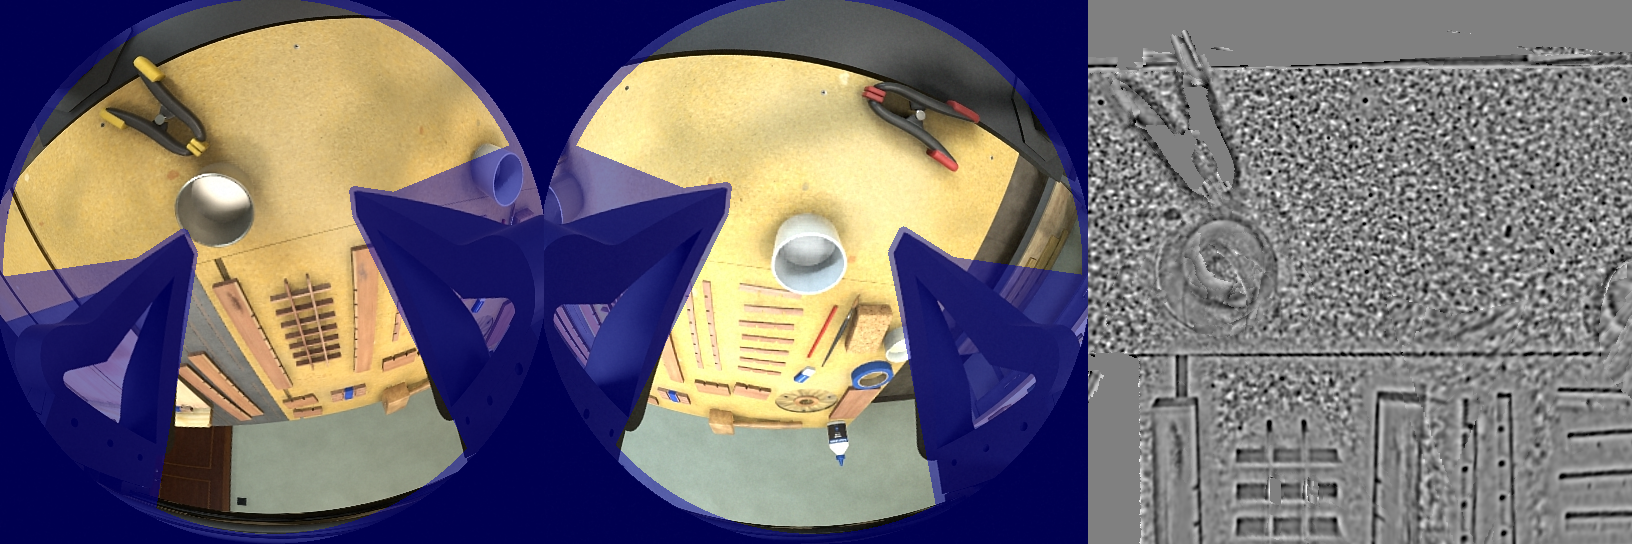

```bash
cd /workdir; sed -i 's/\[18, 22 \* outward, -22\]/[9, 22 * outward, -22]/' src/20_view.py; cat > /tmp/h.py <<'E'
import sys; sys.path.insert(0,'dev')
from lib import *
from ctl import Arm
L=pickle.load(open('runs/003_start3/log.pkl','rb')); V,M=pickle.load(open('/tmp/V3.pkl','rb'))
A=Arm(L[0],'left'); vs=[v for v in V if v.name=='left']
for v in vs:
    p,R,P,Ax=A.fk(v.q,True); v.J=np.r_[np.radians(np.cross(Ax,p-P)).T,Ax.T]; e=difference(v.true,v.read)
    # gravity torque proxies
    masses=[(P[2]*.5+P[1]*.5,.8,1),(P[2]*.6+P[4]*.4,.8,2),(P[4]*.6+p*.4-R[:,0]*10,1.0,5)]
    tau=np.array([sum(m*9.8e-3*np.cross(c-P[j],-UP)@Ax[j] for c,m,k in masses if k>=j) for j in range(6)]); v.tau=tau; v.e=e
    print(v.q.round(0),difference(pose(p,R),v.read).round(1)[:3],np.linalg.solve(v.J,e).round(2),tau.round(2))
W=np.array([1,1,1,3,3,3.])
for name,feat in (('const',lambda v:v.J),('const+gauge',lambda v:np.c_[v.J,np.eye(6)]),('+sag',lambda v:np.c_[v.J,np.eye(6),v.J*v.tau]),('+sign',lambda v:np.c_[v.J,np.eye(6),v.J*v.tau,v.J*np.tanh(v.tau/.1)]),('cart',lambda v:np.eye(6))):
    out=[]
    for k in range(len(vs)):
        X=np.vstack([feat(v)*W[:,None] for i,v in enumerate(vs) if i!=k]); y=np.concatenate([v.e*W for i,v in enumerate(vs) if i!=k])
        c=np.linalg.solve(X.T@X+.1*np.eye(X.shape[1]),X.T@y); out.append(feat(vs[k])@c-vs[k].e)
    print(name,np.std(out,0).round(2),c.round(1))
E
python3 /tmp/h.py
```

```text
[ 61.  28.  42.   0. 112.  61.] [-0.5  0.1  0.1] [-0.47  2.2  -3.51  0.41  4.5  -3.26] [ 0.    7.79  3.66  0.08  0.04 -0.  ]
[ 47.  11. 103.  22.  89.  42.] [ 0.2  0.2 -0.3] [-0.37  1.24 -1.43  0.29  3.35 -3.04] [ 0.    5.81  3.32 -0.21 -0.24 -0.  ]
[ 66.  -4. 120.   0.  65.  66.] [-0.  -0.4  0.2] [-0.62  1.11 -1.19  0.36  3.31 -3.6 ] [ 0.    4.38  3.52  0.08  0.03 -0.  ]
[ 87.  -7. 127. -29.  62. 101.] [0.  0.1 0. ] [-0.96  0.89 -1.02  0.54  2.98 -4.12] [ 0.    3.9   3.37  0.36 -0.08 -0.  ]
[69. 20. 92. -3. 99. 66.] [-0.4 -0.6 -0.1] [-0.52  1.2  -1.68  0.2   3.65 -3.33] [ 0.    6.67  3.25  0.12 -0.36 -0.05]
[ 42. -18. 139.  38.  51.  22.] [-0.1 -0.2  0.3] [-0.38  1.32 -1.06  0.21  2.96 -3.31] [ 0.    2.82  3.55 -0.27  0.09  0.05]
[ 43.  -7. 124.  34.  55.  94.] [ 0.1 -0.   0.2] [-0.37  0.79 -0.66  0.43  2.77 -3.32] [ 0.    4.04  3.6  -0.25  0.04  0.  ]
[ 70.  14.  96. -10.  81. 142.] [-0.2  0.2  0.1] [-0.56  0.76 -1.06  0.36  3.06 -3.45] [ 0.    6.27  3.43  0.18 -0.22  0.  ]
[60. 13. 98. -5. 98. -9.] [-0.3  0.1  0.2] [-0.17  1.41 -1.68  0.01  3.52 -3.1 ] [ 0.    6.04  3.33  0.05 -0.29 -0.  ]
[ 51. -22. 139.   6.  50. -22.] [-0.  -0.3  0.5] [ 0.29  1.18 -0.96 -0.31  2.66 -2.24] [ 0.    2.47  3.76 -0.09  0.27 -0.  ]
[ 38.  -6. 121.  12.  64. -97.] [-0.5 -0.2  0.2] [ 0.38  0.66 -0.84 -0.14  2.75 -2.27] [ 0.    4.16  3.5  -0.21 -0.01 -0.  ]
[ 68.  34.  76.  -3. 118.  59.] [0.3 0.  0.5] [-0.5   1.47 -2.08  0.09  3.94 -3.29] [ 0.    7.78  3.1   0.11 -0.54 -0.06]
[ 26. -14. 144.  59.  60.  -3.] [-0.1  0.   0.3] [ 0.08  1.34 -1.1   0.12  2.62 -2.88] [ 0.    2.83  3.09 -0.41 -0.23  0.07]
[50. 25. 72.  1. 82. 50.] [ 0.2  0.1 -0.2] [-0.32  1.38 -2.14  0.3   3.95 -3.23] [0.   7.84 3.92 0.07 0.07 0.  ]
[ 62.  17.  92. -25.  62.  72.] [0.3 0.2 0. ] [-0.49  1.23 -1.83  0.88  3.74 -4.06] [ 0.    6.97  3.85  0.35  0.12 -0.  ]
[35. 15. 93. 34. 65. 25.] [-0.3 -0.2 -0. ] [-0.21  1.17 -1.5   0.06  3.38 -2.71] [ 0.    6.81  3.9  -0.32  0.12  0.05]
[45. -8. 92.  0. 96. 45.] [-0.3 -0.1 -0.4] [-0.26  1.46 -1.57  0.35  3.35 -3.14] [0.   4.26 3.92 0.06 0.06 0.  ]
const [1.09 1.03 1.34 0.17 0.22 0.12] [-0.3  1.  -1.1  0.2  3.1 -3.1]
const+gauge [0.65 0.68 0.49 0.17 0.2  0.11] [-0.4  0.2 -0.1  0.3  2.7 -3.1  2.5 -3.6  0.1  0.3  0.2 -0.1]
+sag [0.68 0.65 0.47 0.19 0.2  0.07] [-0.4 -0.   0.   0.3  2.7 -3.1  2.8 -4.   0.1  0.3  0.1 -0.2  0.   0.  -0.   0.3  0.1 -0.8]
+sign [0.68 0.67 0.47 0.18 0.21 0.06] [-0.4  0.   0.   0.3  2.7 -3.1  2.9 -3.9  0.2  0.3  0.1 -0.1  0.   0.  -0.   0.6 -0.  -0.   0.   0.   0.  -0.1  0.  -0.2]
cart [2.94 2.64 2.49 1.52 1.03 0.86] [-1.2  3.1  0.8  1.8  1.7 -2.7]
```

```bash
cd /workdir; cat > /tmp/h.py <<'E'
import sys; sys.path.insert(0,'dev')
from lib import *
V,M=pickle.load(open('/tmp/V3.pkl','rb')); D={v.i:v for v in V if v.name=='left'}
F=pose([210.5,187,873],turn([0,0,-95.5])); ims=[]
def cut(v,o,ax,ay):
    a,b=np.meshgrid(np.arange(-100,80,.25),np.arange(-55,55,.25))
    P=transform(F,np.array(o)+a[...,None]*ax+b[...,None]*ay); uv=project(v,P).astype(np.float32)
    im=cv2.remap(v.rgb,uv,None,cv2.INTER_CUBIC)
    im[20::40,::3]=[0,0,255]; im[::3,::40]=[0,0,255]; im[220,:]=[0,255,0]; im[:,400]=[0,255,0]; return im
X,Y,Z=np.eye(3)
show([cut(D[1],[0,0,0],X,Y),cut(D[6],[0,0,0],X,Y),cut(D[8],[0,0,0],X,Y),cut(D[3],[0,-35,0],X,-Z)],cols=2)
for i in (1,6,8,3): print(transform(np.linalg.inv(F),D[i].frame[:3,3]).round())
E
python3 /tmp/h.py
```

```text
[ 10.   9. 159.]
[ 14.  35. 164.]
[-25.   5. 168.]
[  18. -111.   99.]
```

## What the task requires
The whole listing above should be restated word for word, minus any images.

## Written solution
```bash
cd /workdir; sed -i 's/\[18, 22 \* outward, -22\]/[9, 22 * outward, -22]/' src/20_view.py; cat > /tmp/h.py <<'E'
import sys; sys.path.insert(0,'dev')
from lib import *
from ctl import Arm
L=pickle.load(open('runs/003_start3/log.pkl','rb')); V,M=pickle.load(open('/tmp/V3.pkl','rb'))
A=Arm(L[0],'left'); vs=[v for v in V if v.name=='left']
for v in vs:
    p,R,P,Ax=A.fk(v.q,True); v.J=np.r_[np.radians(np.cross(Ax,p-P)).T,Ax.T]; e=difference(v.true,v.read)
    # gravity torque proxies
    masses=[(P[2]*.5+P[1]*.5,.8,1),(P[2]*.6+P[4]*.4,.8,2),(P[4]*.6+p*.4-R[:,0]*10,1.0,5)]
    tau=np.array([sum(m*9.8e-3*np.cross(c-P[j],-UP)@Ax[j] for c,m,k in masses if k>=j) for j in range(6)]); v.tau=tau; v.e=e
    print(v.q.round(0),difference(pose(p,R),v.read).round(1)[:3],np.linalg.solve(v.J,e).round(2),tau.round(2))
W=np.array([1,1,1,3,3,3.])
for name,feat in (('const',lambda v:v.J),('const+gauge',lambda v:np.c_[v.J,np.eye(6)]),('+sag',lambda v:np.c_[v.J,np.eye(6),v.J*v.tau]),('+sign',lambda v:np.c_[v.J,np.eye(6),v.J*v.tau,v.J*np.tanh(v.tau/.1)]),('cart',lambda v:np.eye(6))):
    out=[]
    for k in range(len(vs)):
        X=np.vstack([feat(v)*W[:,None] for i,v in enumerate(vs) if i!=k]); y=np.concatenate([v.e*W for i,v in enumerate(vs) if i!=k])
        c=np.linalg.solve(X.T@X+.1*np.eye(X.shape[1]),X.T@y); out.append(feat(vs[k])@c-vs[k].e)
    print(name,np.std(out,0).round(2),c.round(1))
E
python3 /tmp/h.py
```

```text
[ 61.  28.  42.   0. 112.  61.] [-0.5  0.1  0.1] [-0.47  2.2  -3.51  0.41  4.5  -3.26] [ 0.    7.79  3.66  0.08  0.04 -0.  ]
[ 47.  11. 103.  22.  89.  42.] [ 0.2  0.2 -0.3] [-0.37  1.24 -1.43  0.29  3.35 -3.04] [ 0.    5.81  3.32 -0.21 -0.24 -0.  ]
[ 66.  -4. 120.   0.  65.  66.] [-0.  -0.4  0.2] [-0.62  1.11 -1.19  0.36  3.31 -3.6 ] [ 0.    4.38  3.52  0.08  0.03 -0.  ]
[ 87.  -7. 127. -29.  62. 101.] [0.  0.1 0. ] [-0.96  0.89 -1.02  0.54  2.98 -4.12] [ 0.    3.9   3.37  0.36 -0.08 -0.  ]
[69. 20. 92. -3. 99. 66.] [-0.4 -0.6 -0.1] [-0.52  1.2  -1.68  0.2   3.65 -3.33] [ 0.    6.67  3.25  0.12 -0.36 -0.05]
[ 42. -18. 139.  38.  51.  22.] [-0.1 -0.2  0.3] [-0.38  1.32 -1.06  0.21  2.96 -3.31] [ 0.    2.82  3.55 -0.27  0.09  0.05]
[ 43.  -7. 124.  34.  55.  94.] [ 0.1 -0.   0.2] [-0.37  0.79 -0.66  0.43  2.77 -3.32] [ 0.    4.04  3.6  -0.25  0.04  0.  ]
[ 70.  14.  96. -10.  81. 142.] [-0.2  0.2  0.1] [-0.56  0.76 -1.06  0.36  3.06 -3.45] [ 0.    6.27  3.43  0.18 -0.22  0.  ]
[60. 13. 98. -5. 98. -9.] [-0.3  0.1  0.2] [-0.17  1.41 -1.68  0.01  3.52 -3.1 ] [ 0.    6.04  3.33  0.05 -0.29 -0.  ]
[ 51. -22. 139.   6.  50. -22.] [-0.  -0.3  0.5] [ 0.29  1.18 -0.96 -0.31  2.66 -2.24] [ 0.    2.47  3.76 -0.09  0.27 -0.  ]
[ 38.  -6. 121.  12.  64. -97.] [-0.5 -0.2  0.2] [ 0.38  0.66 -0.84 -0.14  2.75 -2.27] [ 0.    4.16  3.5  -0.21 -0.01 -0.  ]
[ 68.  34.  76.  -3. 118.  59.] [0.3 0.  0.5] [-0.5   1.47 -2.08  0.09  3.94 -3.29] [ 0.    7.78  3.1   0.11 -0.54 -0.06]
[ 26. -14. 144.  59.  60.  -3.] [-0.1  0.   0.3] [ 0.08  1.34 -1.1   0.12  2.62 -2.88] [ 0.    2.83  3.09 -0.41 -0.23  0.07]
[50. 25. 72.  1. 82. 50.] [ 0.2  0.1 -0.2] [-0.32  1.38 -2.14  0.3   3.95 -3.23] [0.   7.84 3.92 0.07 0.07 0.  ]
[ 62.  17.  92. -25.  62.  72.] [0.3 0.2 0. ] [-0.49  1.23 -1.83  0.88  3.74 -4.06] [ 0.    6.97  3.85  0.35  0.12 -0.  ]
[35. 15. 93. 34. 65. 25.] [-0.3 -0.2 -0. ] [-0.21  1.17 -1.5   0.06  3.38 -2.71] [ 0.    6.81  3.9  -0.32  0.12  0.05]
[45. -8. 92.  0. 96. 45.] [-0.3 -0.1 -0.4] [-0.26  1.46 -1.57  0.35  3.35 -3.14] [0.   4.26 3.92 0.06 0.06 0.  ]
const [1.09 1.03 1.34 0.17 0.22 0.12] [-0.3  1.  -1.1  0.2  3.1 -3.1]
const+gauge [0.65 0.68 0.49 0.17 0.2  0.11] [-0.4  0.2 -0.1  0.3  2.7 -3.1  2.5 -3.6  0.1  0.3  0.2 -0.1]
+sag [0.68 0.65 0.47 0.19 0.2  0.07] [-0.4 -0.   0.   0.3  2.7 -3.1  2.8 -4.   0.1  0.3  0.1 -0.2  0.   0.  -0.   0.3  0.1 -0.8]
+sign [0.68 0.67 0.47 0.18 0.21 0.06] [-0.4  0.   0.   0.3  2.7 -3.1  2.9 -3.9  0.2  0.3  0.1 -0.1  0.   0.  -0.   0.6 -0.  -0.   0.   0.   0.  -0.1  0.  -0.2]
cart [2.94 2.64 2.49 1.52 1.03 0.86] [-1.2  3.1  0.8  1.8  1.7 -2.7]
```

```bash
cd /workdir; cat > /tmp/h.py <<'E'
import sys; sys.path.insert(0,'dev')
from lib import *
V,M=pickle.load(open('/tmp/V3.pkl','rb')); D={v.i:v for v in V if v.name=='left'}
F=pose([210.5,187,873],turn([0,0,-95.5])); ims=[]
def cut(v,o,ax,ay):
    a,b=np.meshgrid(np.arange(-100,80,.25),np.arange(-55,55,.25))
    P=transform(F,np.array(o)+a[...,None]*ax+b[...,None]*ay); uv=project(v,P).astype(np.float32)
    im=cv2.remap(v.rgb,uv,None,cv2.INTER_CUBIC)
    im[20::40,::3]=[0,0,255]; im[::3,::40]=[0,0,255]; im[220,:]=[0,255,0]; im[:,400]=[0,255,0]; return im
X,Y,Z=np.eye(3)
show([cut(D[1],[0,0,0],X,Y),cut(D[6],[0,0,0],X,Y),cut(D[8],[0,0,0],X,Y),cut(D[3],[0,-35,0],X,-Z)],cols=2)
for i in (1,6,8,3): print(transform(np.linalg.inv(F),D[i].frame[:3,3]).round())
E
python3 /tmp/h.py
```

```text
[ 10.   9. 159.]
[ 14.  35. 164.]
[-25.   5. 168.]
[  18. -111.   99.]
```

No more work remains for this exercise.